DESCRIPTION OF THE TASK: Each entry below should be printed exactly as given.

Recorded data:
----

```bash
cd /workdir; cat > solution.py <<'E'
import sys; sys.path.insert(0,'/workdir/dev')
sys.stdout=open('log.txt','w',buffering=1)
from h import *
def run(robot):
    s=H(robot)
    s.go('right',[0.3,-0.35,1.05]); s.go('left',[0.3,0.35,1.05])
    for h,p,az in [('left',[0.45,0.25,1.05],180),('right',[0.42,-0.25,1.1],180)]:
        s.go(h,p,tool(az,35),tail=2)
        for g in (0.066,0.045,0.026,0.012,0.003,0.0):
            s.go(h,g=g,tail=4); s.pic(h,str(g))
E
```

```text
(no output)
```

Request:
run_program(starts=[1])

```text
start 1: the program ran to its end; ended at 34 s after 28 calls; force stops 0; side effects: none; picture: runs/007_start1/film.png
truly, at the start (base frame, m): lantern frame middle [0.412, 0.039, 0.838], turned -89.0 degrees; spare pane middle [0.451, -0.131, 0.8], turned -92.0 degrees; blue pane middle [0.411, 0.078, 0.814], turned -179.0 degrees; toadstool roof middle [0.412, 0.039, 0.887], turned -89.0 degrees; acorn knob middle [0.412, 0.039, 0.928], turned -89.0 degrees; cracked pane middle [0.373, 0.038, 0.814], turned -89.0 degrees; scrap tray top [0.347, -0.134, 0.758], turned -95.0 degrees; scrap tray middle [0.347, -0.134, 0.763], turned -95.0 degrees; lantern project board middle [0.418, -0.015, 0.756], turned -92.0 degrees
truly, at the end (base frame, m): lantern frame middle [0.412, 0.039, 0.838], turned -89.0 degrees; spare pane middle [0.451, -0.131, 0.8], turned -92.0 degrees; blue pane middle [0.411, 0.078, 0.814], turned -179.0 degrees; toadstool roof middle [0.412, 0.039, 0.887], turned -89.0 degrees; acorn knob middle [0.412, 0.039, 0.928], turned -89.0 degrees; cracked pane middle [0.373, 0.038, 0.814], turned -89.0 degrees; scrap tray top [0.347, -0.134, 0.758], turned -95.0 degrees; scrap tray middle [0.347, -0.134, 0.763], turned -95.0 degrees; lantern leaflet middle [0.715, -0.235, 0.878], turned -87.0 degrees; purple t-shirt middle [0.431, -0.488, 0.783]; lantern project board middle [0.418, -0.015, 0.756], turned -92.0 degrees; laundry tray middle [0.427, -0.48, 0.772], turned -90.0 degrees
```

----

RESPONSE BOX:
```bash
cd /workdir; cat > solution.py <<'E'
import sys; sys.path.insert(0,'/workdir/dev')
sys.stdout=open('log.txt','w',buffering=1)
from h import *
def run(robot):
    s=H(robot)
    s.go('right',[0.3,-0.35,1.05]); s.go('left',[0.3,0.35,1.05])
    for h,p,az in [('left',[0.45,0.25,1.05],180),('right',[0.42,-0.25,1.1],180)]:
        s.go(h,p,tool(az,35),tail=2)
        for g in (0.066,0.045,0.026,0.012,0.003,0.0):
            s.go(h,g=g,tail=4); s.pic(h,str(g))
E
```

```text
(no output)
```

Request:
run_program(starts=[1])

```text
start 1: the program ran to its end; ended at 34 s after 28 calls; force stops 0; side effects: none; picture: runs/007_start1/film.png
truly, at the start (base frame, m): lantern frame middle [0.412, 0.039, 0.838], turned -89.0 degrees; spare pane middle [0.451, -0.131, 0.8], turned -92.0 degrees; blue pane middle [0.411, 0.078, 0.814], turned -179.0 degrees; toadstool roof middle [0.412, 0.039, 0.887], turned -89.0 degrees; acorn knob middle [0.412, 0.039, 0.928], turned -89.0 degrees; cracked pane middle [0.373, 0.038, 0.814], turned -89.0 degrees; scrap tray top [0.347, -0.134, 0.758], turned -95.0 degrees; scrap tray middle [0.347, -0.134, 0.763], turned -95.0 degrees; lantern project board middle [0.418, -0.015, 0.756], turned -92.0 degrees
truly, at the end (base frame, m): lantern frame middle [0.412, 0.039, 0.838], turned -89.0 degrees; spare pane middle [0.451, -0.131, 0.8], turned -92.0 degrees; blue pane middle [0.411, 0.078, 0.814], turned -179.0 degrees; toadstool roof middle [0.412, 0.039, 0.887], turned -89.0 degrees; acorn knob middle [0.412, 0.039, 0.928], turned -89.0 degrees; cracked pane middle [0.373, 0.038, 0.814], turned -89.0 degrees; scrap tray top [0.347, -0.134, 0.758], turned -95.0 degrees; scrap tray middle [0.347, -0.134, 0.763], turned -95.0 degrees; lantern leaflet middle [0.715, -0.235, 0.878], turned -87.0 degrees; purple t-shirt middle [0.431, -0.488, 0.783]; lantern project board middle [0.418, -0.015, 0.756], turned -92.0 degrees; laundry tray middle [0.427, -0.48, 0.772], turned -90.0 degrees
```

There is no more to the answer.